Although the great migration of much of the South’s black population to the industrial cities of the North in the early 20th century is well known, much less is documented about an earlier one before the Civil War - the mass sales of slaves from the tobacco-growing areas of the slave states to cotton-growing areas further south, to satisfy the booming cotton economy. The widespread abuse and splitting of families horrified a white population used to considering the “peculiar institution” essentially benign. Stephen Foster’s “My Old Kentucky Home”, in its original form prior to it being cleansed of its uncomfortable parts, described the destruction of a tobacco-plantation slave family by sales “down the river”.

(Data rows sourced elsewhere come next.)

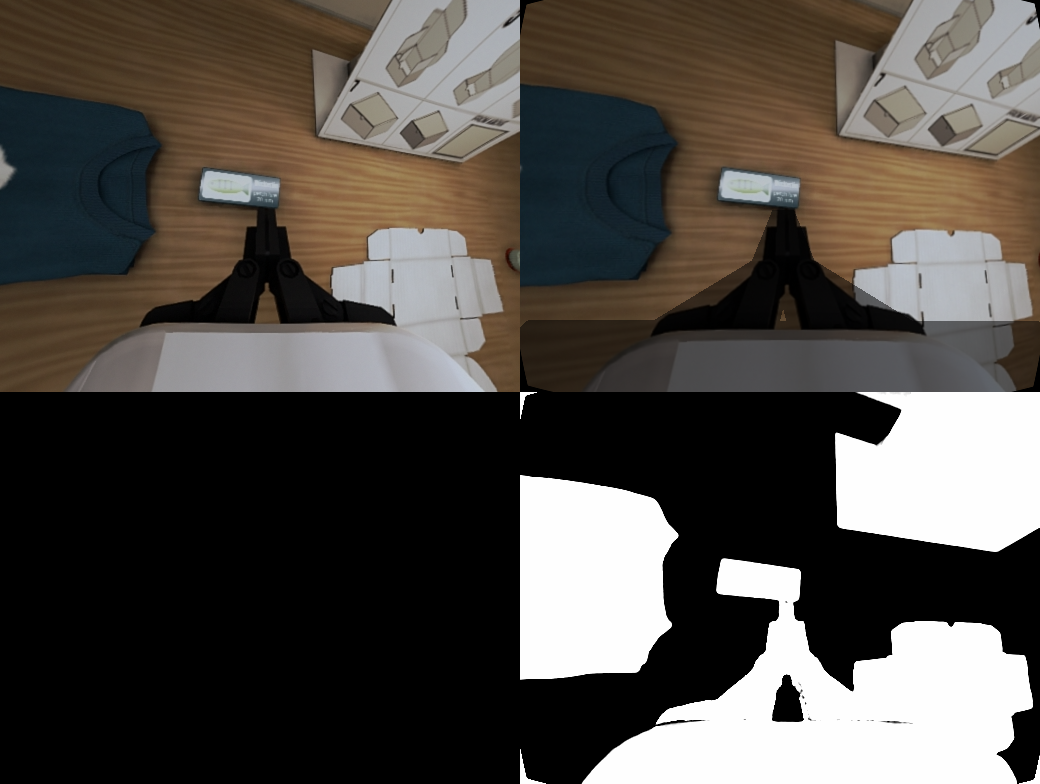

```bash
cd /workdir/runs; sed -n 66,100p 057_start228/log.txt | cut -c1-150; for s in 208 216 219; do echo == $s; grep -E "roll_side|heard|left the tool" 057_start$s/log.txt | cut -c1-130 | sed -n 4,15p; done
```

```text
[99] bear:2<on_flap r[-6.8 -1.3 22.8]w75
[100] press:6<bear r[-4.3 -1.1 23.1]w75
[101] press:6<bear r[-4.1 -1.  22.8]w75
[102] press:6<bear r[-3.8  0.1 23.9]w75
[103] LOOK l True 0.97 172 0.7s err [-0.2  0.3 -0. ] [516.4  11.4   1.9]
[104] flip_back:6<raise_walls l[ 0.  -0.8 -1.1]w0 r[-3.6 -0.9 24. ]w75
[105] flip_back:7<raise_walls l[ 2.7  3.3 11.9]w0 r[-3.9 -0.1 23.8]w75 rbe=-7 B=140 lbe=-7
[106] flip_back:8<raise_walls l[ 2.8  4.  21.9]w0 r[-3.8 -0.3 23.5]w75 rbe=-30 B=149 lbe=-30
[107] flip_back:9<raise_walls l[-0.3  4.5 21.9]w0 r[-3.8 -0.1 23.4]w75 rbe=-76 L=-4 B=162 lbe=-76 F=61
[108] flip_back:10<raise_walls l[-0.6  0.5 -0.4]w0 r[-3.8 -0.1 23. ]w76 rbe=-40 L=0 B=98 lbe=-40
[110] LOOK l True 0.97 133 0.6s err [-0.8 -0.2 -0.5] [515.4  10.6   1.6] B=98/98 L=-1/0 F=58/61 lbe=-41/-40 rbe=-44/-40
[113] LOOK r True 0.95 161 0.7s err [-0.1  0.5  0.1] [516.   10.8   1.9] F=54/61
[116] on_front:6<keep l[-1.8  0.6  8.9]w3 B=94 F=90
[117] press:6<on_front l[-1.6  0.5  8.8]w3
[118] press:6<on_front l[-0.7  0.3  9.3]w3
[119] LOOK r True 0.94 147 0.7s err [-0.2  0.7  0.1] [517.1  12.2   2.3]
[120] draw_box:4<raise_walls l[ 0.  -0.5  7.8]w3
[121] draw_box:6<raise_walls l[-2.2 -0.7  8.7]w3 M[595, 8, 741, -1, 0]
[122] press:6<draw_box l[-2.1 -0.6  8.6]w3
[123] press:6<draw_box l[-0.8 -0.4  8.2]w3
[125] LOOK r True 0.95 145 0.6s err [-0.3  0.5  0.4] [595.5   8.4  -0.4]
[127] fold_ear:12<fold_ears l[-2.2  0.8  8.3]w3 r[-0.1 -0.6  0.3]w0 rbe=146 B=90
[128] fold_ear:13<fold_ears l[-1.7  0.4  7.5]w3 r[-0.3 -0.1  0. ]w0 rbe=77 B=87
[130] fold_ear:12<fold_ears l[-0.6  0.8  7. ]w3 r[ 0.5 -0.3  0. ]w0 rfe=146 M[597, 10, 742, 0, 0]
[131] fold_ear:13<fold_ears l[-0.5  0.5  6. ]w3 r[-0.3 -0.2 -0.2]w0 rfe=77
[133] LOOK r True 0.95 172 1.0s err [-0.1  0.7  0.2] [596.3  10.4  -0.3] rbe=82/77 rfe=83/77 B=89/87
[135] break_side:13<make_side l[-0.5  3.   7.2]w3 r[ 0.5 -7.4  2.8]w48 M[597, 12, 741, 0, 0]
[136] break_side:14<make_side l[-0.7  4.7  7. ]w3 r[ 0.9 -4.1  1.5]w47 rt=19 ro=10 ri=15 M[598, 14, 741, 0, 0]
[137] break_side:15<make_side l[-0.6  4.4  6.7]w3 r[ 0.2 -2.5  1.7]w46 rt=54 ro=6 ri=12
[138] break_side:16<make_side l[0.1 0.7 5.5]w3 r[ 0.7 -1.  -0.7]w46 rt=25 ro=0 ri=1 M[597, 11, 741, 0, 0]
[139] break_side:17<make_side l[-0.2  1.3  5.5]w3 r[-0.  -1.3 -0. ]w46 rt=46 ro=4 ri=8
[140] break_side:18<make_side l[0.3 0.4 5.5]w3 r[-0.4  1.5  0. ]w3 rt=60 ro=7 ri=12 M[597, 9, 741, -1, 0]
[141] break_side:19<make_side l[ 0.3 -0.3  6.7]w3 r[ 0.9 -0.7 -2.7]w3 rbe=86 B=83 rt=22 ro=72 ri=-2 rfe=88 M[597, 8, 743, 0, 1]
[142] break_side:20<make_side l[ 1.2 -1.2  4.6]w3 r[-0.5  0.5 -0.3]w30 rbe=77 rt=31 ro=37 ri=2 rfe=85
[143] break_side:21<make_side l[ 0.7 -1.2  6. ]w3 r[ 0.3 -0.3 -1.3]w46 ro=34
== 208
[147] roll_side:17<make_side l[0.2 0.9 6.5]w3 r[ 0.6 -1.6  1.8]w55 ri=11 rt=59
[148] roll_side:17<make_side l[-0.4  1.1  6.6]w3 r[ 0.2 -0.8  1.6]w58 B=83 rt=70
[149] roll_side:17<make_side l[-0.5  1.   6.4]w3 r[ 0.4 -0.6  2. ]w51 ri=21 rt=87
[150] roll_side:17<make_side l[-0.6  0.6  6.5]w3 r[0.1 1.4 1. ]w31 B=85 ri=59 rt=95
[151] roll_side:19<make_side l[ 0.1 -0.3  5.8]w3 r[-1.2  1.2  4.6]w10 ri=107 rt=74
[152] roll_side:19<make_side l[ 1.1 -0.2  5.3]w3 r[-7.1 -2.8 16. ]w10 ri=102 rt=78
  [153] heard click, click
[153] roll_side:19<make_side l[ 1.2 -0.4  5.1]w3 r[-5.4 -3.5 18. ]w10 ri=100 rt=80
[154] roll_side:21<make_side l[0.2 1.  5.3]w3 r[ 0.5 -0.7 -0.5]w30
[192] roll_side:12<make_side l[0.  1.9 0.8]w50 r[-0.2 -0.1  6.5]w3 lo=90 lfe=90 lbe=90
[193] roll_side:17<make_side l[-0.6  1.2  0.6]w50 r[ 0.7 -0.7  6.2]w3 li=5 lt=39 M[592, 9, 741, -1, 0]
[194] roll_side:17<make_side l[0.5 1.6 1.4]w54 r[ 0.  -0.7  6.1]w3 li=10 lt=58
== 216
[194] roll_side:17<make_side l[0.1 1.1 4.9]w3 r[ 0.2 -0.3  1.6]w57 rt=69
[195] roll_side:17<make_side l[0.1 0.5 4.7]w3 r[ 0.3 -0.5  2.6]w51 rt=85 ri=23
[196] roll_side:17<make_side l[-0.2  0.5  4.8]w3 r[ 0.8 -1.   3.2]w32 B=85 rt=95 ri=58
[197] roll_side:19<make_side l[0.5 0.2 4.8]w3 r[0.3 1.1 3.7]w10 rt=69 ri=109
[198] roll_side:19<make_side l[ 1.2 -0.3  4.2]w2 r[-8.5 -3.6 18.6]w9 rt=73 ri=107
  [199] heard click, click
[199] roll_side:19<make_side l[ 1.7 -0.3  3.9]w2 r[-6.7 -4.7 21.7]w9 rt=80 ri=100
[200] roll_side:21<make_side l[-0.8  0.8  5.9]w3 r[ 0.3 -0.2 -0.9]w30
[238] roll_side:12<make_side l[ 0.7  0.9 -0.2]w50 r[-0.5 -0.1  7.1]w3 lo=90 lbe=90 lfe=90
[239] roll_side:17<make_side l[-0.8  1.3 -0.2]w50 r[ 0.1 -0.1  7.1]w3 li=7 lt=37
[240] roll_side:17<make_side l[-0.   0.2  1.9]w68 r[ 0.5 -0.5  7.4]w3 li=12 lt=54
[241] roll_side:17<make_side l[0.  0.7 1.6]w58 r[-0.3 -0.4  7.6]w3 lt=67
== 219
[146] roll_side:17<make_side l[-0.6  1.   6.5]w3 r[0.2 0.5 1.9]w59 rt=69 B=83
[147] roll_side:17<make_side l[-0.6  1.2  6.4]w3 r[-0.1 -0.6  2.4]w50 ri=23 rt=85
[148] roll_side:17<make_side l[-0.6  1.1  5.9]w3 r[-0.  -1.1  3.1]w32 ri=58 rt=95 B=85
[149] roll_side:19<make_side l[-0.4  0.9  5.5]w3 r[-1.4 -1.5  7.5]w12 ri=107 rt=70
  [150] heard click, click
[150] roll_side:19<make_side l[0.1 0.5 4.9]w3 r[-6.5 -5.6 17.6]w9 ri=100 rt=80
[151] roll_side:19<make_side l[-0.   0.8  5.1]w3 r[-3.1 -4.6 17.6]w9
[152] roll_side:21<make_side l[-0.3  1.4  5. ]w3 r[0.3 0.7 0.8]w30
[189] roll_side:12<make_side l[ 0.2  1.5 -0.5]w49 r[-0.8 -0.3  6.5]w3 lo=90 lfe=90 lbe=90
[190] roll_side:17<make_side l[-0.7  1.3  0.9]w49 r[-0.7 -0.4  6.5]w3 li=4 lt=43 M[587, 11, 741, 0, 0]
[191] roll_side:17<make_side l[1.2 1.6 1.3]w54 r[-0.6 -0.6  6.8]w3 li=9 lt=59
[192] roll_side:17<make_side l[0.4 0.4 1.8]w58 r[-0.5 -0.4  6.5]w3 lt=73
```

In March 1859 a large slave sale took place outside Savannah GA where 429 slaves were sold. Families were sold together to keep members together, as was common practice. The total of the sale netted $303,850 which equals $6.7M in today’s dollars. That averages to almost $16,000 on average per slave in today’s dollars.

The savannah monitor (Varanus exanthematicus) is a medium-sized species of monitor lizard native to Africa. The species is known as Bosc’s monitor in Europe, since French scientist Louis Bosc first described the species.

(Say “Bosc’s savannah monitor” fast five times.)

In play:

Sliced white bread was first sold in Chillicothe, Missouri in 1928. Otto Rohwedder, a bakery employee, invented a machine to slice loaves of white bread, and packages of white bread already sliced were first put on sale in Chillicothe.